Carla Arias
Hace pocos días tuve la fortuna de compartir una mesa con dos septuagenarios salvadoreños con quienes me unen lazos de amistad y familiares. En ese encuentro casual, dos revolucionarios tuvieron la oportunidad de revivir sus historias estando a miles de kilómetros de El Salvador. De las palabras surgidas en la conversación se deduce que la revolución se quedó en sus corazones; de sus acciones actuales se concluye que para ellos la lucha continúa desde sus realidades y la búsqueda de un mundo mejor no ha muerto.
En su imaginario la solidaridad, la humildad y lo humano aún habitan en el espacio de sus ideas, la perversidad del sistema capitalista no ha permeado ni trasformado sus convicciones más profundas para buscar la justicia y la felicidad para todas las personas. Mientras intercambiaban anécdotas e historias, el tiempo se detuvo y tuve el privilegio de estar ahí y hacer un breve viaje por la historia de nuestro país desde cada una de sus miradas.
Gracias a ellos viajé en el tiempo. Estuve en 1950 cuando la Universidad de El Salvador era el principal reducto del pensamiento de la izquierda salvadoreña y uno de los núcleos más importantes de oposición a los gobiernos autoritarios y militaristas del país. Estuve en abril 1983 cerca de donde murió el legendario comandante Marcial; evoqué la sapiencia y bondad valiente de nuestro amigo Jorge Sol Pérez. Estuve en las reuniones de la negociación de los Acuerdos de Paz en El Salvador, en el intento de transformación agraria de los militares en los años 1970; en la campaña por la presidencia de Schafik.
Supe, con la ilusión de ser testigo presencial, de la entrega y lucha de muchos compañeros caídos para que la esperanza sobreviva; el espíritu y acción de lucha que se desplegaba en toda la izquierda salvadoreña en torno a las ofensivas revolucionarias de los 1980.
Entre tantas anécdotas referidas, tantos sacrificios practicados, tanta sangre derramada, tantas esperanzas inculcadas, pensé ¿y ahora qué?…

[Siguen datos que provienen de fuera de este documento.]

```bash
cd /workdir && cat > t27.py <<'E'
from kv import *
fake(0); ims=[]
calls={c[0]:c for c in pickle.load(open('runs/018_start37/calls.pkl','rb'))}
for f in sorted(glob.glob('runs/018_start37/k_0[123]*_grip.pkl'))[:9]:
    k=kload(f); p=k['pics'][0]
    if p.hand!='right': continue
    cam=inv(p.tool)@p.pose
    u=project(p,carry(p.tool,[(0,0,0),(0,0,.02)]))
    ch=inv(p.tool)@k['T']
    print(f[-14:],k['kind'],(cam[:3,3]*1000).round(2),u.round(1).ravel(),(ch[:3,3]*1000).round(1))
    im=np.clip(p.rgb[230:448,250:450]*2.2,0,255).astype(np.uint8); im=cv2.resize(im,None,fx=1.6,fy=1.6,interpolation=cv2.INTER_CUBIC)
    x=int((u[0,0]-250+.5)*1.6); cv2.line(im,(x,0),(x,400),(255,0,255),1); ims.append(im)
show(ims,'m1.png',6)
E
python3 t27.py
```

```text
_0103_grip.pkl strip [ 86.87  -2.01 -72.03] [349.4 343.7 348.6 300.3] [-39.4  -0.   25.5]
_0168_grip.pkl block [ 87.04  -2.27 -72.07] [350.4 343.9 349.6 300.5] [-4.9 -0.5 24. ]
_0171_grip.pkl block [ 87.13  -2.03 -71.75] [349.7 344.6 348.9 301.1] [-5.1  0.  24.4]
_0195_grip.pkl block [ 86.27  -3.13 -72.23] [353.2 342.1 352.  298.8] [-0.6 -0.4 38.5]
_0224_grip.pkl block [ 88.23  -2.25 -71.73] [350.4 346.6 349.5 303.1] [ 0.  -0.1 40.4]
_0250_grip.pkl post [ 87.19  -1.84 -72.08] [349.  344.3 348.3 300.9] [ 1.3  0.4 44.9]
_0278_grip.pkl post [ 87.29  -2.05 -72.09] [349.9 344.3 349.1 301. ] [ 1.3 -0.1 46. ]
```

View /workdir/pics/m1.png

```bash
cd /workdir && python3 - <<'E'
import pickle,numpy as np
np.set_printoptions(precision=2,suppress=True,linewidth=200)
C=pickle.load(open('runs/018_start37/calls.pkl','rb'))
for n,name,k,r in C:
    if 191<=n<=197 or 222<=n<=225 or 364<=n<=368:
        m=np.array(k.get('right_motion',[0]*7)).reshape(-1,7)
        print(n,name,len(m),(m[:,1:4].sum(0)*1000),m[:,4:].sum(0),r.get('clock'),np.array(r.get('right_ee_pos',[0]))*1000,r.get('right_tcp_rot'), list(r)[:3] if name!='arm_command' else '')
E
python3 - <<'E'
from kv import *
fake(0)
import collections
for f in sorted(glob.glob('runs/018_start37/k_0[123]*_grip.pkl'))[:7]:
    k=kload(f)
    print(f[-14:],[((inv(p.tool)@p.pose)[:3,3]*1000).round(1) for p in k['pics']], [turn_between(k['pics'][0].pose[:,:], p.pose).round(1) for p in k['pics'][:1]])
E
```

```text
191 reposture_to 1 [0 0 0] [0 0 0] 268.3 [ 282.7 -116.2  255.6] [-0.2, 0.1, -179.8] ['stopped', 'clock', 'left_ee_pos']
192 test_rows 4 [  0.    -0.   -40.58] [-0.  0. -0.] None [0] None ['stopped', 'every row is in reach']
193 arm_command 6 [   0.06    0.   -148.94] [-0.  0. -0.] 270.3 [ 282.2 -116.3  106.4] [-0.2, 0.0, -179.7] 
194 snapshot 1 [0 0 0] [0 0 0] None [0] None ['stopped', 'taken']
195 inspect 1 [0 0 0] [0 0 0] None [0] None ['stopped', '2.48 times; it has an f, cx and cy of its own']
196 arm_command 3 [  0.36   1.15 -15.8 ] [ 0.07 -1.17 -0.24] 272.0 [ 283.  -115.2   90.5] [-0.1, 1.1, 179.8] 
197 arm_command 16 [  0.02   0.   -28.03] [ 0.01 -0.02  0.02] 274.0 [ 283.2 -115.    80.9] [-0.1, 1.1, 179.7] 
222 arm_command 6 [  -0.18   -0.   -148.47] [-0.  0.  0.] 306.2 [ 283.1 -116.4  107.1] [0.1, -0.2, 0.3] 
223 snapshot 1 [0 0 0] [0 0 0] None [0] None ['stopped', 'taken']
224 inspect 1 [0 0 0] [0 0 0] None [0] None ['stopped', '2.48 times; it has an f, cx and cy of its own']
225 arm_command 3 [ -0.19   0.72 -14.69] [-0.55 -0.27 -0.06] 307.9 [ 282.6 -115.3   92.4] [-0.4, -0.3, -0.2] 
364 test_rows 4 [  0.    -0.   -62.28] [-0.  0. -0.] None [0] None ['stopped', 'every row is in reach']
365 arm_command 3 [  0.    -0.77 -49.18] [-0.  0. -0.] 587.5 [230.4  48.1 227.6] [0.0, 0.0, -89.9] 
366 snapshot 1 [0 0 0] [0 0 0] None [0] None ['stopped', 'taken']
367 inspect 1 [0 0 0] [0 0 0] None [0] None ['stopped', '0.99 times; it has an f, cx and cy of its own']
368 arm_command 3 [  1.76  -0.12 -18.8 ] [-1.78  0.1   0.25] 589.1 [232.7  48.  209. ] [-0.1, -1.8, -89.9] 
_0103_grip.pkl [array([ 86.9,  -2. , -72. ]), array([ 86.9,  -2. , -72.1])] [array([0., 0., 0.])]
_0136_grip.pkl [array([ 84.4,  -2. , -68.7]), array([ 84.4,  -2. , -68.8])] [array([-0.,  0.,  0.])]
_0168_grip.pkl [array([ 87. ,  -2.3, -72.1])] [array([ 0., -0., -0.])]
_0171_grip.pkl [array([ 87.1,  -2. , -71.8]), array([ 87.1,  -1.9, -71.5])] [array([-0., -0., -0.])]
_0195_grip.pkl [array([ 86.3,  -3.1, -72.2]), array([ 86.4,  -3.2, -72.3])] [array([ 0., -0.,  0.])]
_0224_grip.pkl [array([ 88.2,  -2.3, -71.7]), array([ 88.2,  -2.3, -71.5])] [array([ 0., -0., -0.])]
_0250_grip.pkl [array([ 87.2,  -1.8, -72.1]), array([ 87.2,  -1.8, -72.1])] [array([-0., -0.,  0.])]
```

Para hacer historia hay que narrar la historia. Para cambiar el rumbo hay que recordar, enmendar y mejorar. Para todo eso, se me ocurre, hay ideas fundamentales:
1. Aprender del pasado pero no quedarse estancados en él, nosotros y las nuevas generaciones no podemos ser ajenos a nuestra historia, si no entendemos de dónde venimos no podremos movernos hacia ser sociedades desarrolladas. Tenemos que aprovechar que aún hay entre nosotros intelectuales comprometidos con un bagaje de vivencias revolucionarias. La historia se repite y si nosotros, los que venimos detrás, dejamos que la memoria se esfume, seguiremos siendo un país sin futuro, un país sufrido donde el hambre, la violencia y la injusticia seguirán presentes en El Salvador.
2. No hay que perder el rumbo, no hay que olvidar, hay que recordar, aprender, y escuchar a los que vienen de las generaciones anteriores, pero sobre todo no perder un principio fundamental, la lucha no debe ser por una elección, una presidencia o un cargo de poder. El objetivo del cambio debe ser, como lo fue siempre, superar la pobreza, darle oportunidades al que no tiene qué comer, cobijo a los niños que perdieron a sus padres y para eso los cambios deben ser estructurales, profundos y con determinación.
3. El cambio no se va hacer si solo luchamos por protagonismos individuales. El cambio y la diferencia la haremos cuando trabajemos en equipo, con determinación en nuestra convicción principal: mejorar la vida de las mayorías excluidas y olvidadas del sistema económico y político. No debemos buscar el ingreso a las élites o ser parte del uno por ciento más rico. Debemos buscar sociedades diferentes, humanas y menos consumistas y superficiales. Para esto se necesitan nuevos líderes que no pierdan de vista el horizonte de largo plazo: una verdadera transformación económica y social del país.